La proposta è contenuta in ddl e in un emendamento a un provvedimento di disciplina della diffamazione a mezzo stampa ed è attualmente all’esame della commissione giustizia della Camera. Le relazioni esplicative sono il frutto delle indicazioni dei cronisti. Il segreto professionale dei giornalisti è riconosciuto dall’art. 2 della legge 69 del 1963 sull’Ordine e tutelato dalla raccomandazione n. 7 dell’8 marzo del 2000 emessa dal comitato dei ministri del Consiglio d’Europa. Il suo valore le sua forza sono dimezzati, se non addirittura, cancellati dall’art. 200 del Codice di procedura penale, nato con la riforma dello stesso Codice in aperta contraddizione con la legge, la giurisprudenza e le sentenze della Cassazione e della Corte costituzionale.
Peraltro, l’art. 200 del Cpp lo prevede ambiguamente nella forma, ma in pratica non lo rispetta, consegnandolo alla discrezione, e nei fatti all’arbitrio, del magistrato. Non da oggi gli effetti sono dirompenti per l’autonomia e la professionalità del giornalista. Viene penalizzato il diritto-dovere di cronaca e criminalizzato il cronista per obbligarlo a rivelare le fonti d’informazione (gli addebiti di reati vanno dalla “violazione del segreto istruttorio in concorso con pubblico ufficiale” alla “pubblicazione arbitraria di un atto relativo a procedimento penale”, come nei recenti casi delle croniste del Corriere della Sera e di Repubblica che hanno suscitato scalpore e una serie di interrogazioni parlamentari, perché bacchettate su atti di dominio pubblico.

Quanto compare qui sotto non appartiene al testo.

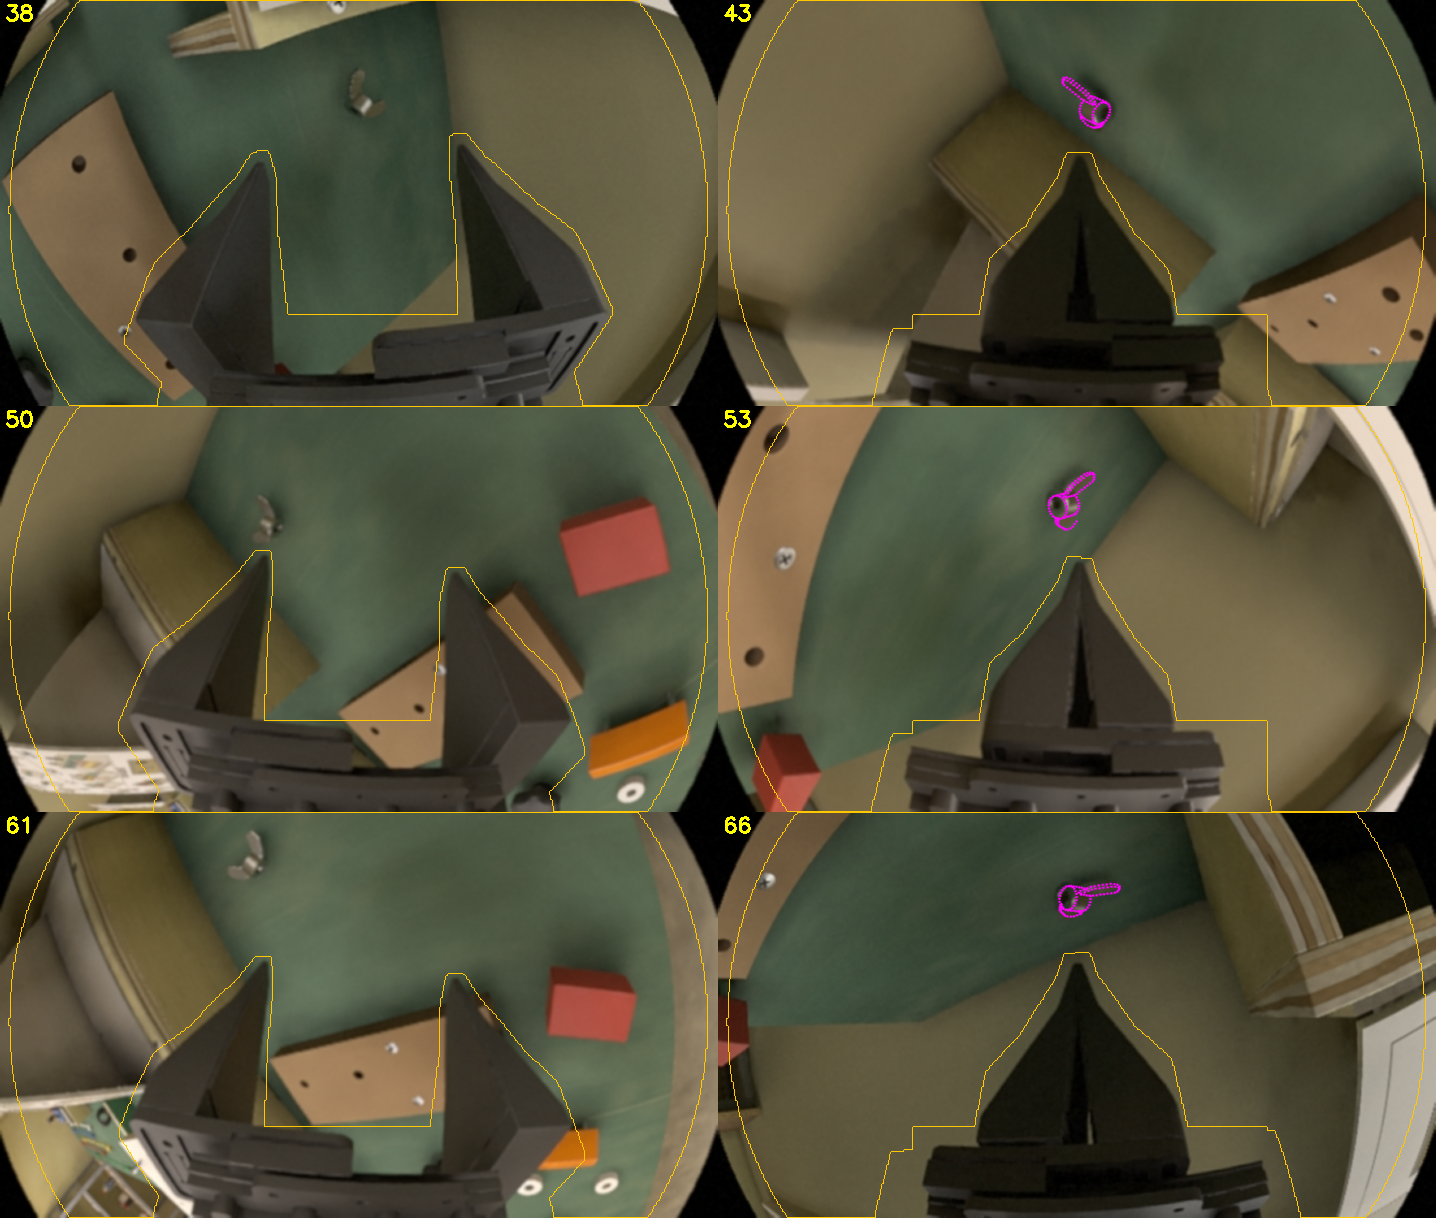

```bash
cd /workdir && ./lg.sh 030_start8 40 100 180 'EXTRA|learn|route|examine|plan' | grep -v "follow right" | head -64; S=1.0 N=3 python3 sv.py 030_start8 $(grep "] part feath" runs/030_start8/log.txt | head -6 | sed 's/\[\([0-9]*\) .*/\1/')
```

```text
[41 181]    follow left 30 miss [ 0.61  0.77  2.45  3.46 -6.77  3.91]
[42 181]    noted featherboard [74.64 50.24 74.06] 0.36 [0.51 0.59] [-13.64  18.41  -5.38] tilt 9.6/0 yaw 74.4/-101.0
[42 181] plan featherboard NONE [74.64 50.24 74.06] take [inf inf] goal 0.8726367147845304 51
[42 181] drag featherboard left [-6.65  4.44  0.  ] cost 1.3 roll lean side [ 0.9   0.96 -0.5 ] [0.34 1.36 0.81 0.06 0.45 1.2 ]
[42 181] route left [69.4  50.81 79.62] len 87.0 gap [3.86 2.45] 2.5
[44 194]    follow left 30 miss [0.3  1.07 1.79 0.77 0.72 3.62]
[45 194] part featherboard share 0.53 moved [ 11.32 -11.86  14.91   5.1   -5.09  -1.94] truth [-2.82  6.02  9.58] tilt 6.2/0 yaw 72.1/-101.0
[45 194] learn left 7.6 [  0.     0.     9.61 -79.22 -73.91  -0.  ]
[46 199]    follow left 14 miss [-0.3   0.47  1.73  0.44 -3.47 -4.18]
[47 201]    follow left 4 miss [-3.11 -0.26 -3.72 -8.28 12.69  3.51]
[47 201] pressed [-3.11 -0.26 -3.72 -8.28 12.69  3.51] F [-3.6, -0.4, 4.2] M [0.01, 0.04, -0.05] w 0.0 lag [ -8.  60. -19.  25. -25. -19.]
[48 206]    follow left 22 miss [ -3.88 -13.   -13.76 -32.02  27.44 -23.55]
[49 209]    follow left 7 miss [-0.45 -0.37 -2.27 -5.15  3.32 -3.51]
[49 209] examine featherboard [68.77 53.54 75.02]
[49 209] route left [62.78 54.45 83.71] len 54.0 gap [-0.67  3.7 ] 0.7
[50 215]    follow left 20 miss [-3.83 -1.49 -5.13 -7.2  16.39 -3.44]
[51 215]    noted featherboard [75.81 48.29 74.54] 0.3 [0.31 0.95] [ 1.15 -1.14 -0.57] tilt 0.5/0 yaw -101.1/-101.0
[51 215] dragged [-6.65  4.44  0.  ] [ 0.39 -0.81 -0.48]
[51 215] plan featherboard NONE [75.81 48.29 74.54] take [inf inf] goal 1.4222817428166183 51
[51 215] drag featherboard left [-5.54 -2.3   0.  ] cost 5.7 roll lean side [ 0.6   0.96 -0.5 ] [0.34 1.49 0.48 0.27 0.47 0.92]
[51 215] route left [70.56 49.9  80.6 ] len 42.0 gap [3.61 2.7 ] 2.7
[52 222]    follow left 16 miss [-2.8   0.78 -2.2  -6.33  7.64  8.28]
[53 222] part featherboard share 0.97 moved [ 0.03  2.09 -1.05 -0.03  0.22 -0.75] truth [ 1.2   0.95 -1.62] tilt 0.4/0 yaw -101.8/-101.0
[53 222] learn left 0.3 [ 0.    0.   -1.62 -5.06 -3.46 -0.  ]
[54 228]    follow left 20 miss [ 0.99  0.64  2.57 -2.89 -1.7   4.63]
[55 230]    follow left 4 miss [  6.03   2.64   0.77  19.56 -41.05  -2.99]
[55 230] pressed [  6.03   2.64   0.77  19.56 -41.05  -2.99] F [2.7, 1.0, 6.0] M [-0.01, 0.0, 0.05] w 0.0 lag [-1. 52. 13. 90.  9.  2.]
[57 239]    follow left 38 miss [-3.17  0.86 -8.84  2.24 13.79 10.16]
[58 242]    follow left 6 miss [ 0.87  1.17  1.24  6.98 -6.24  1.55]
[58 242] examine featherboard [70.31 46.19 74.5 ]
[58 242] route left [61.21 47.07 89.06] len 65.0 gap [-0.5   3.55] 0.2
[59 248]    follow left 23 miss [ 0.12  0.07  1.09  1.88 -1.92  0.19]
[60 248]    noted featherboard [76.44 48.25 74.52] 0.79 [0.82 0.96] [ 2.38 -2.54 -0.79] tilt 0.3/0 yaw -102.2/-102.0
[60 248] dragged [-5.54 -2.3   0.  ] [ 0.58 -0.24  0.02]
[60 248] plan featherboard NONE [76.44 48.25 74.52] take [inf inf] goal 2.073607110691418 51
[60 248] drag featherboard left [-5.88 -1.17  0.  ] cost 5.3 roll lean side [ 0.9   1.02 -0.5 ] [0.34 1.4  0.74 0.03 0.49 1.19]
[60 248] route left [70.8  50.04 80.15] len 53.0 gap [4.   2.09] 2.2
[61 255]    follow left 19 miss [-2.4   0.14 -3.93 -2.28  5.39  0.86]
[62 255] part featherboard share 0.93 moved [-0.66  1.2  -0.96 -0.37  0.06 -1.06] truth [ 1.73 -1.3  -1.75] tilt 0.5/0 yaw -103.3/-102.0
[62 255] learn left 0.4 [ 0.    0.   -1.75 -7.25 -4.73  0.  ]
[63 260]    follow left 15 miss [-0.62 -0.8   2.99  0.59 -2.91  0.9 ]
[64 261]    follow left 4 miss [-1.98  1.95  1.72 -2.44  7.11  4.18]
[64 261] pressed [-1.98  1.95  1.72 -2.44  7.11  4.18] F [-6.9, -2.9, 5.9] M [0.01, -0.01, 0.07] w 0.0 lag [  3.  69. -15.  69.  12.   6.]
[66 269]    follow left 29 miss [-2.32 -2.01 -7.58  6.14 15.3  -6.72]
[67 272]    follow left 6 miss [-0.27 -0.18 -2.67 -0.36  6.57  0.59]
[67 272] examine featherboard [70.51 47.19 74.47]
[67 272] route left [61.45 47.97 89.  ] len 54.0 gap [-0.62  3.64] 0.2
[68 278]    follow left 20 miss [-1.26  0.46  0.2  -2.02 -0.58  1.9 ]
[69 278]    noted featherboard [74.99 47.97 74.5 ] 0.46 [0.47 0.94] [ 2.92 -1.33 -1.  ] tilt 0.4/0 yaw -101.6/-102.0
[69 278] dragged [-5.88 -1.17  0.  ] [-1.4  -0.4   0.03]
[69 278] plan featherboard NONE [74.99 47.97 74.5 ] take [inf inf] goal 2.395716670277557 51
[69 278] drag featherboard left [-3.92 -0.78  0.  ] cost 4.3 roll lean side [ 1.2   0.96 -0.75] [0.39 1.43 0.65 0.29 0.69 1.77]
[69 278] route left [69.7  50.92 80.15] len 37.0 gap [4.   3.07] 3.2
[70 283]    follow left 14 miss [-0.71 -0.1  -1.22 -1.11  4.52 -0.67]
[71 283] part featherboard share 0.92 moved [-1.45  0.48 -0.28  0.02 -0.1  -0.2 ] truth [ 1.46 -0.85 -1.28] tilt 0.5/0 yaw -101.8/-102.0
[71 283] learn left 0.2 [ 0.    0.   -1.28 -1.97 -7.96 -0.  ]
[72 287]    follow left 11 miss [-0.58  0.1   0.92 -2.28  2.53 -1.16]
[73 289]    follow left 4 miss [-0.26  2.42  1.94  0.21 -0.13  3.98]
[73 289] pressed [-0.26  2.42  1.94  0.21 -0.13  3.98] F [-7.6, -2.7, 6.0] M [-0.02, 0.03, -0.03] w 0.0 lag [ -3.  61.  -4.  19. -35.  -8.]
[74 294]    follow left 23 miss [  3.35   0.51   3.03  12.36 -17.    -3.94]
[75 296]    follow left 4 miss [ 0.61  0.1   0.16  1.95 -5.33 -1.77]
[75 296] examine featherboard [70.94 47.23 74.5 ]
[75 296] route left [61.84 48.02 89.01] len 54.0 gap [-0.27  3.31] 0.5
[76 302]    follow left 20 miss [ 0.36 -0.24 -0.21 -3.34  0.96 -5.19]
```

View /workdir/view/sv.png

Per riscattare il segreto professionale dei giornalisti e per restituire peso e valore a un essenziale requisito informativo ricreando parità di condizioni e di opportunità con le altre categorie professionali alle quali è garantito senza riserve mentali e giuridiche, diventa necessario un intervento risanatore con una misura che riveda, emendi e ridimensioni le caratteristiche e le garanzie del comma 3 dell’art. 200 del Cpp. Il nuovo 3 comma potrebbe così recitare ” le disposizioni previste dai commi 1 e 2 si applicano ai giornalisti professionisti, praticanti e pubblicisti iscritti nell’albo professionale, relativamente ai nomi delle persone delle quali i medesimi hanno avuto notizie di carattere fiduciario nell’esercizio della loro professione”. Il resto del terzo comma, che affidava la validità del segreto professionale alla discrezione dei magistrati, è totalmente cancellato.
Una soluzione che sembra un po’ come quella dell’uovo di Colombo, eppure, se attuata, sgombererebbe il campo da pregiudizi e pretesti nei confronti della dignità del diritto-dovere di cronaca e consiglierebbe la magistratura a percorrere i propri territori nella caccia alle gole profonde.